The world didn’t have that any more. Koru was just an angry old god who hated everyone who’d laughed at him, so he hired a bunch of assassins to get his revenge.

I put down the hammer. I startled to see it.

I’d been fiddle-smithing one of the swords, and it was now an unrecognizable hunk of iron. It felt terrible to see well made weaponry destroyed, but that had been my intent. Hasso’s maker’s mark was gone. Hasso was gone. I put that sword back on an ingot mold and took out the next one. Two heavy strikes, and it was no longer a masterwork sword. Ten more, and it was recognizable iron. I set about unmaking it.

Hasso and his work were vanishing in his furnace. He and his assistants were already gone. The furnace roared with flame. Old logs popped. They hissed, and crimson and orange flames climbed to the chimneys. The old runes burned long after the logs had turned to gray ash, and hints of runic letters in green and gold peered around drifts of soot.

I’d sought Hasso out without asking about him because I’d known of Hasso long before I’d gotten involved with Koru. Hasso would make anything for anyone, a black-market crafter in Hyperion. He was wise, sly, stupid, and vain. He’d been a famous black-market crafter who’d put a maker’s mark on a forgery of Death’s All Things Ending. I had brought him to this, and yet I felt like I should feel more guilty than I did. He was a famous black-market smith. This was always his fate.

I’d ruined the second sword now. It was twisted metal. I could see the remnants of the saber by looking for it, but maybe I was seeing what I wanted to find. The heretical gods of memory Baader and Meinhof were preying on me. A row of ingot molds sat on the shelf inside the furnace door, so I put this one by the other.
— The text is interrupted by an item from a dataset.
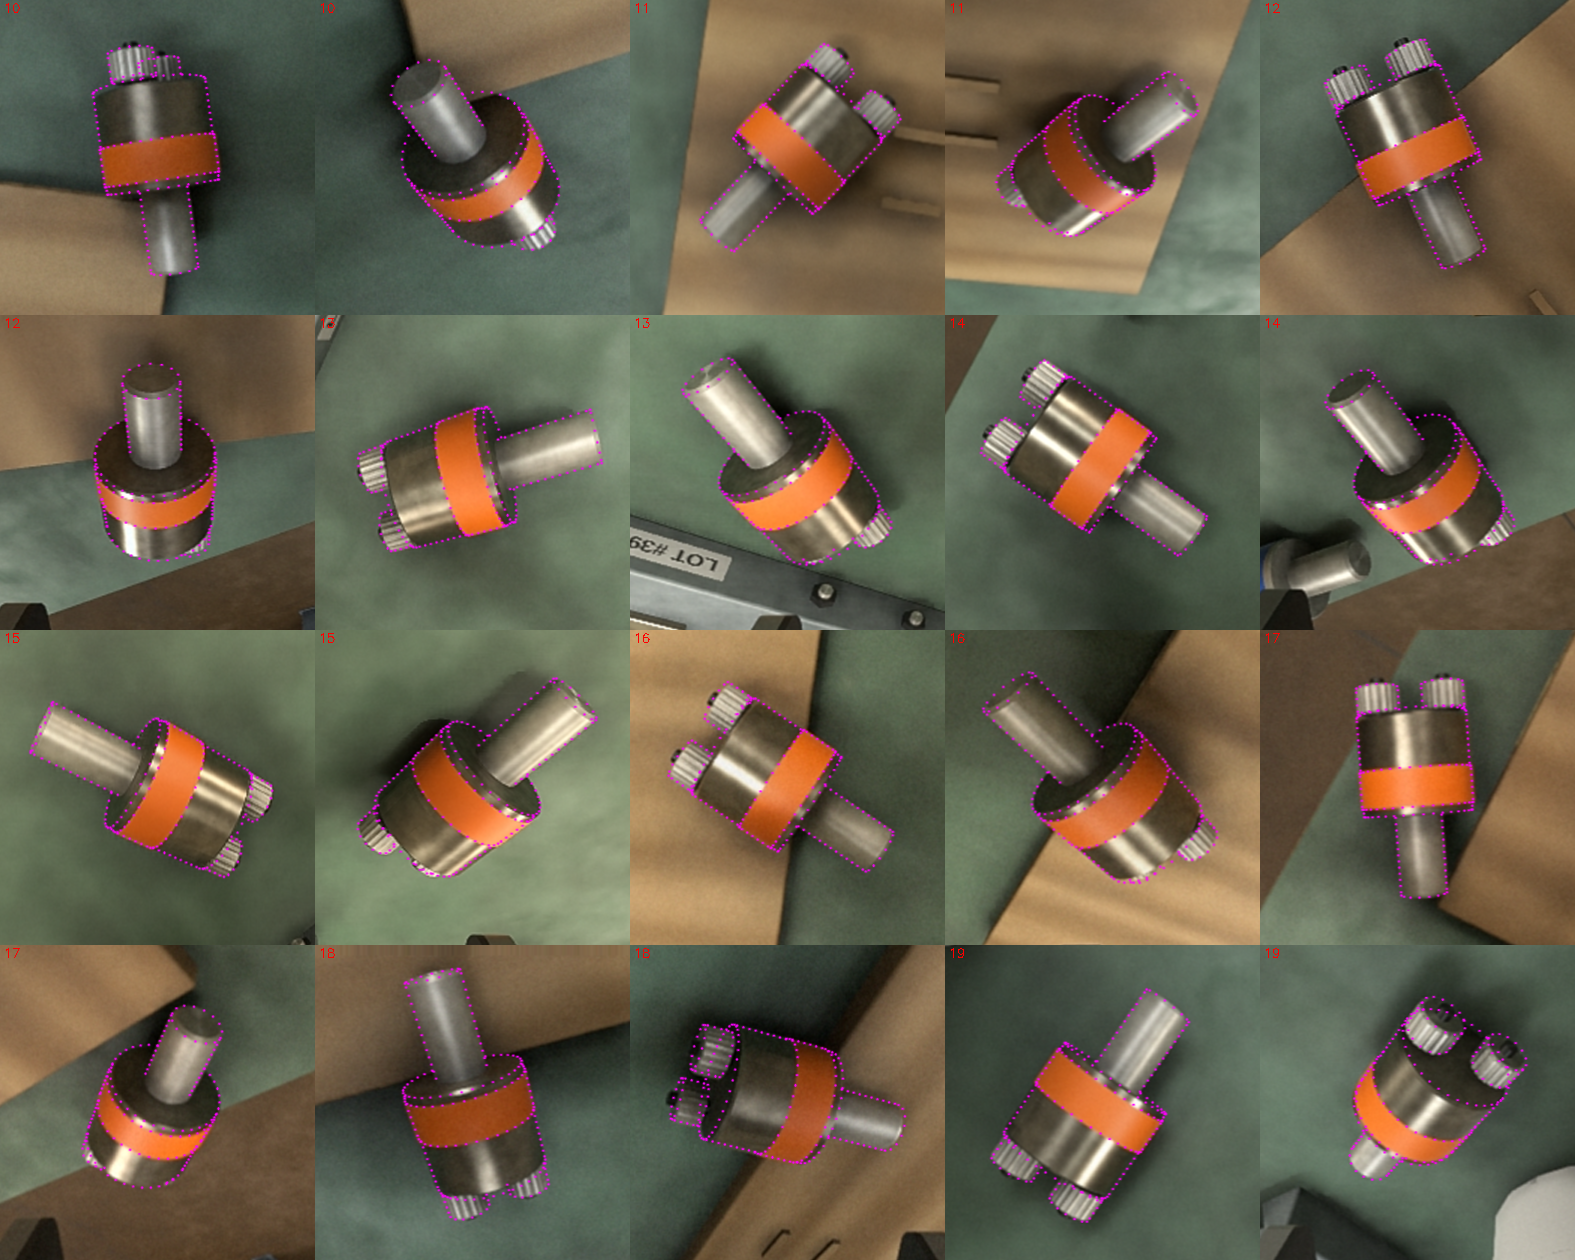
I took the Drowning Breath from the furnace with long tongs. The furnace’s roar sank to a quiet rumble. The sword wasn’t that hot. It must not have been far enough into the flame. I tested the handle gingerly, then picked the blade up and swung it a few times.

This was a good sword. It killed things.

But I had nothing to kill, and once this job was done, all ties from me to Koru would have vanished. The Drowning Breath tied me to my last little bit of treason. The smart move was to unmake it now.

Some strange urge pulled my eyes to the doorway, and outside the courtyard of Hasso’s smithy I saw a large shadow. It stood so still I almost thought it was a building, but buildings don’t have eyes of green, nor mouths of burning teeth. Its mouth flickered like torchlight dancing between columns.

I stared at the shadow, and the shadow looked back at me.